Judge orders Meta to face jury over trade secrets allegations
Startup claims Meta stole computer code through former employee | Trial is set for September | Alleged secrets relate to machine-learning based neural networks.
Meta will face a jury trial over allegations of stealing trade secrets from startup Neural Magic, after its bid to have the case thrown out was rejected by Massachusetts district court on Monday, February 6.
The social media giant is being sued by the startup over claims that it stole confidential information about algorithms that streamline complex computer processes. Neural Magic says that its former employee, a computer scientist, gave the code to Meta when he joined the firm.
According to the lawsuit, Neural Magic may have lost as much $766 million in royalties over the alleged trade secrets breach.
The computer code, which forms the “heart” of Neural Magic’s technology, covers machine-learning based neural networks—systems that mirror the way a human brain learns by experience.
Usually, these networks need to be run by Graphic Processing Units (GPU) which are large and expensive. However, Neural Magic developed algorithms that allowed neural networks to run at GPU speeds on Central Processing Units (CPUs) which are standard in most computers.
Employment contract
Neural Magic hired a computer scientist in 2018 and says that his employment contract included non-disclosure and non-competition provisions.

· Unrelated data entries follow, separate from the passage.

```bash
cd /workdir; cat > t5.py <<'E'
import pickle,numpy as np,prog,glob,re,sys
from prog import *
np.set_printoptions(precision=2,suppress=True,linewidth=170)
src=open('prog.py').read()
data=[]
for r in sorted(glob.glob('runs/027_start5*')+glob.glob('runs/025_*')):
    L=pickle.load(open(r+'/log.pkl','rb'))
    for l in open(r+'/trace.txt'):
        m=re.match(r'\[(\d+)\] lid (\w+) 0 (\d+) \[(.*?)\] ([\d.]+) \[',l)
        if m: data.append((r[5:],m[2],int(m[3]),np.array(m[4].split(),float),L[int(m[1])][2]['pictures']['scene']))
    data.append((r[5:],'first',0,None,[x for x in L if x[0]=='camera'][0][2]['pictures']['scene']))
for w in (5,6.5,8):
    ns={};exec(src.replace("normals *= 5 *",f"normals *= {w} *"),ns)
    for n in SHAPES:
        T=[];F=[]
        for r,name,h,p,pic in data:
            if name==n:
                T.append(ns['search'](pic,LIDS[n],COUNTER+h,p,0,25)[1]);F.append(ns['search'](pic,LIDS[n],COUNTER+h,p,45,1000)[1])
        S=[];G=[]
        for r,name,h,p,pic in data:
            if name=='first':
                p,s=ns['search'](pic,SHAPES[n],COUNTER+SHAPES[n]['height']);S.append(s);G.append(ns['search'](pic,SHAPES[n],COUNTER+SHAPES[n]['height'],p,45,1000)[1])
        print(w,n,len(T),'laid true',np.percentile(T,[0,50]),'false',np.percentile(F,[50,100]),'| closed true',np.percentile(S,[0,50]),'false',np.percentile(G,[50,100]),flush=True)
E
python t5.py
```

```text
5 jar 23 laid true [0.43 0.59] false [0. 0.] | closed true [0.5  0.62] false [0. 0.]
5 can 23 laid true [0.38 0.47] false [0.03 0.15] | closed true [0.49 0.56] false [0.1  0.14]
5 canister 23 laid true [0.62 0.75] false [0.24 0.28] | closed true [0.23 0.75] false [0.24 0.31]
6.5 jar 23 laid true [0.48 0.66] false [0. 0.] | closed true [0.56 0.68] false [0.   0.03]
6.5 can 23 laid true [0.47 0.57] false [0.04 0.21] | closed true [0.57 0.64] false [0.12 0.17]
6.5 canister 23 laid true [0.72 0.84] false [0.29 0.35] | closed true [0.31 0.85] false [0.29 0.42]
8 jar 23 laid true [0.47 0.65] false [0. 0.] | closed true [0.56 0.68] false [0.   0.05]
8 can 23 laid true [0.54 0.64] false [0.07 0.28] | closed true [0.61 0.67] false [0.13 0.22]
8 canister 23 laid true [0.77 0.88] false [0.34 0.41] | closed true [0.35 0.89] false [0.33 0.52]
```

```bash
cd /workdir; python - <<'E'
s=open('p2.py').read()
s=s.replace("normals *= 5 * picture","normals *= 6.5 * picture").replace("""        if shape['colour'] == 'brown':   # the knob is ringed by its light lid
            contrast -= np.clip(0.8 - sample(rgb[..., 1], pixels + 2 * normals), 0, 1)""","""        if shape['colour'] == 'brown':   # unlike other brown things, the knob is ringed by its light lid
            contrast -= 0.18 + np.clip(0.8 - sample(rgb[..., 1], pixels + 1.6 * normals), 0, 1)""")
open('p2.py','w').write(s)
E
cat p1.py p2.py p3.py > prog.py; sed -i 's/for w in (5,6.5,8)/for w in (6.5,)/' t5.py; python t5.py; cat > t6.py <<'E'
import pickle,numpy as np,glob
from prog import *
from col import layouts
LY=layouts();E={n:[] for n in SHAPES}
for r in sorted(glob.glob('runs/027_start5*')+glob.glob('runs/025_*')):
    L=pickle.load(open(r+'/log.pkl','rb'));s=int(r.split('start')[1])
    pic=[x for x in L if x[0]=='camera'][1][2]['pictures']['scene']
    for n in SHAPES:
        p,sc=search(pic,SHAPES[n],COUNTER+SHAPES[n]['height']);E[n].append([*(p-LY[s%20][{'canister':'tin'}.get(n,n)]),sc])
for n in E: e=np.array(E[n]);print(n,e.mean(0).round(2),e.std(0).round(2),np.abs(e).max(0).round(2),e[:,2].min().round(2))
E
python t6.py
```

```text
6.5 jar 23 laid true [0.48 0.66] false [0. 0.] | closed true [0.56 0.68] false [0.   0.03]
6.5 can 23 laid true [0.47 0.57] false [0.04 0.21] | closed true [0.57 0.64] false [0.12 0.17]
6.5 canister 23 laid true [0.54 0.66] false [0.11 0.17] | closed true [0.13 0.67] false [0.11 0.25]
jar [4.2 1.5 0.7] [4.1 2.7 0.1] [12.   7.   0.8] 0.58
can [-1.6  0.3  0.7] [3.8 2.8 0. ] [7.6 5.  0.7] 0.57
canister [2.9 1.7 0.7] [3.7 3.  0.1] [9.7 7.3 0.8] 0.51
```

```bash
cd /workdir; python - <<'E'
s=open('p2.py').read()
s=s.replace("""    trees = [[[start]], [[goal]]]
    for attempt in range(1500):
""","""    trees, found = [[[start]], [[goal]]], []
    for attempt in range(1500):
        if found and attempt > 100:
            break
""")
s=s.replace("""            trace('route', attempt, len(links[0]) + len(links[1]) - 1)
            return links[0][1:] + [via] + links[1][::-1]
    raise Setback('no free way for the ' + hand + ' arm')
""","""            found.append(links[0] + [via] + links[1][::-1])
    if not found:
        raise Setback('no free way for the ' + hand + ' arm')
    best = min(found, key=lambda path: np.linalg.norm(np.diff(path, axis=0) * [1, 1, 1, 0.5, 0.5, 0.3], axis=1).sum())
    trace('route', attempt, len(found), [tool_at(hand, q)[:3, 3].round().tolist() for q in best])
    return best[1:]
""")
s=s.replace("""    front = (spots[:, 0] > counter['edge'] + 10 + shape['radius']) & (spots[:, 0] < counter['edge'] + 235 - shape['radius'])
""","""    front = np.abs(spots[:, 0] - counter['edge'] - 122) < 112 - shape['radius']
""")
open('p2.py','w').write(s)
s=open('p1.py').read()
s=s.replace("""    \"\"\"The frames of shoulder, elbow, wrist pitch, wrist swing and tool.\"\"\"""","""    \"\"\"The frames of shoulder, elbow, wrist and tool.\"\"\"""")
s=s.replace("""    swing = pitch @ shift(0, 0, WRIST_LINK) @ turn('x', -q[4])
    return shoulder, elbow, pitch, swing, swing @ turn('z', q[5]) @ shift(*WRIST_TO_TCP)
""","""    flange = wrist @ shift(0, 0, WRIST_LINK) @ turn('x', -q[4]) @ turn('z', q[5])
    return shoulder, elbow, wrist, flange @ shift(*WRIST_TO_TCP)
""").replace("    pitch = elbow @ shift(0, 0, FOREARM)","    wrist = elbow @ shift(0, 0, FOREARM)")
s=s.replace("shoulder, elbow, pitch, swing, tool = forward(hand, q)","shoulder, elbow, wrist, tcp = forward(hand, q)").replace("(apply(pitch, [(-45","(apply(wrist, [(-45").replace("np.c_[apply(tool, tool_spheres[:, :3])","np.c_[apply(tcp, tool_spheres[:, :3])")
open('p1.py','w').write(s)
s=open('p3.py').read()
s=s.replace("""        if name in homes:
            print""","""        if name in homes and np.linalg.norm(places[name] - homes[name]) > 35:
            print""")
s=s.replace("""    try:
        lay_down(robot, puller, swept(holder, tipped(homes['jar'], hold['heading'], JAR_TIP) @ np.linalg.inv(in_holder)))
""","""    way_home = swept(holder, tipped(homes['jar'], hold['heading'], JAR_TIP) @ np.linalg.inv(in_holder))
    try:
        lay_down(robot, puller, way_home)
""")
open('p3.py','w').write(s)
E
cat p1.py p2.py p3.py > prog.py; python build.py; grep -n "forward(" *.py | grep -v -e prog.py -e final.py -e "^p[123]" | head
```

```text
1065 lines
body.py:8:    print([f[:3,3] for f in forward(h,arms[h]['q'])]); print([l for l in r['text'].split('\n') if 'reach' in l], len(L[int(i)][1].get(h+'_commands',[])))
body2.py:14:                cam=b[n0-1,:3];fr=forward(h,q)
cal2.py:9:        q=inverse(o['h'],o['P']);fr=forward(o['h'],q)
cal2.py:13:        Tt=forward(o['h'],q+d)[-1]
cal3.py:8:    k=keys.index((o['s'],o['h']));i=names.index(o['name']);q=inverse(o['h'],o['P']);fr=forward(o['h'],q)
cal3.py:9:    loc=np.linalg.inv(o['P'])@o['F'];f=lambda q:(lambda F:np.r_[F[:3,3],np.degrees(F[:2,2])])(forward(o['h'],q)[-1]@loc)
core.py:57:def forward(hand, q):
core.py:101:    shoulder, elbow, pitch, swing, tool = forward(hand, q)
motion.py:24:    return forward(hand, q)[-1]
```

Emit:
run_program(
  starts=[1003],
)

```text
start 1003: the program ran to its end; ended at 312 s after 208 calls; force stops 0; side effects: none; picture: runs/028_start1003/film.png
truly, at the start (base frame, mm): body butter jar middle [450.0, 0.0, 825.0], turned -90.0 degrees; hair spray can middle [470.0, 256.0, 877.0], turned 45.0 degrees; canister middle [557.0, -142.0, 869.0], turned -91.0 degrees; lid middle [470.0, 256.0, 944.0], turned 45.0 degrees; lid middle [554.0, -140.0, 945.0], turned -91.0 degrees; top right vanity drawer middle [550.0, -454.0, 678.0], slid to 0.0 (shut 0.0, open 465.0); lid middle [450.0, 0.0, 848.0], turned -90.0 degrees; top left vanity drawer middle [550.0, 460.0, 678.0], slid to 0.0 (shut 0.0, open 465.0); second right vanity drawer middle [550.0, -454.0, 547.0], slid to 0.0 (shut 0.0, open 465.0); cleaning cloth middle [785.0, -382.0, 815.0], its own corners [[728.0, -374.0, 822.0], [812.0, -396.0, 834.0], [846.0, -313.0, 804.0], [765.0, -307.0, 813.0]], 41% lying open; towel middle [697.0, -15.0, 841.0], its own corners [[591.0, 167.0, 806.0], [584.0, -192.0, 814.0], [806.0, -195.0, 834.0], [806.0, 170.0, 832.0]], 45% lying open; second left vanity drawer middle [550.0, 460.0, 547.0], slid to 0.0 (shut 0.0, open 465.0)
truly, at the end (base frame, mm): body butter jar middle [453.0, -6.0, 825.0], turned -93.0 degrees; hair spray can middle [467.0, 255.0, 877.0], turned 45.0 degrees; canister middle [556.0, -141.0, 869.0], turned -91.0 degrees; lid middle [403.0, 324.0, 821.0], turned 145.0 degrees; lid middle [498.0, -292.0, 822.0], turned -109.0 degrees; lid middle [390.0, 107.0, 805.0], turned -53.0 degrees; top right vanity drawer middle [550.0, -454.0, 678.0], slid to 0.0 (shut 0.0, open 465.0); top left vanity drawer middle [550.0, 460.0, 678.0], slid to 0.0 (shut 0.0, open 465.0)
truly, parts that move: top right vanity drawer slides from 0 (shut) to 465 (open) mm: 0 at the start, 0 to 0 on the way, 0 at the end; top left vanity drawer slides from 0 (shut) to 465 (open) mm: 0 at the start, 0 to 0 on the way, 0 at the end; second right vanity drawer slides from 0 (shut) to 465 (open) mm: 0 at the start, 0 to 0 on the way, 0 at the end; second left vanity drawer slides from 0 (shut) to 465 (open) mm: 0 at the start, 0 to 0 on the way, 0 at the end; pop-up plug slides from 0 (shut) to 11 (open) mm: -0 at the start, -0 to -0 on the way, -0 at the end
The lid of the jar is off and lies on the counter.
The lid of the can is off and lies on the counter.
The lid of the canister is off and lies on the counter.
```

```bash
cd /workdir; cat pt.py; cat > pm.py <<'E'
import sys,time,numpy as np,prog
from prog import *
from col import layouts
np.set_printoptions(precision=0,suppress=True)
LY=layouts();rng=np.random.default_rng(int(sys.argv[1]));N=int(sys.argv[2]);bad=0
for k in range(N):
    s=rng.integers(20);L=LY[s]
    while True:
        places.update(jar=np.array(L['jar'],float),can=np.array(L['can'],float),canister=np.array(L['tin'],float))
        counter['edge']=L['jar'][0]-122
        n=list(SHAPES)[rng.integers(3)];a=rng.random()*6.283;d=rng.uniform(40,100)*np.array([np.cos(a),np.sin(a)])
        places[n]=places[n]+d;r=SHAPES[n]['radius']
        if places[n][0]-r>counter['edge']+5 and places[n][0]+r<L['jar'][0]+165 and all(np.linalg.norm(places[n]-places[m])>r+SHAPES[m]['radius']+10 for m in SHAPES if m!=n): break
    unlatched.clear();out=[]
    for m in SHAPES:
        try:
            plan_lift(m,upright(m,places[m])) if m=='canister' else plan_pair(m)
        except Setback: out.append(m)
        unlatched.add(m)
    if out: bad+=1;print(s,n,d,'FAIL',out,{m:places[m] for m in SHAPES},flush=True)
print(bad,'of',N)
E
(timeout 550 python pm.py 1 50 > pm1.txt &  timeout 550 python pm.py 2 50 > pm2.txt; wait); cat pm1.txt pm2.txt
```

The employee left the firm for Meta in 2019, and according to the lawsuit, shared a code file with Meta engineers that amounted to trade secrets belonging to Neural Magic.
The code was then posted to online software development platform GitHub.
Meta claims that “no reasonable jury could find Meta knew or had reason to know that [the engineer’s] conduct was improper”. It argues that he is a “computer scientist of impeccable credentials”, “the optimisations in dispute were well-known” and that Meta was unaware of his contract with Neural Magic until after the alleged misappropriation.
However, District Judge Denise Casper said that Meta “at least should have known that many of its new hires were subject to such agreements”. She concluded that there was sufficient evidence to put the case to a jury.
Neural Magic was founded in 2017 by research scientists Nir Shavit and Alexander Matveev. It is based in Cambridge, Massachusetts.
The trial is set to begin in September, according to Reuters.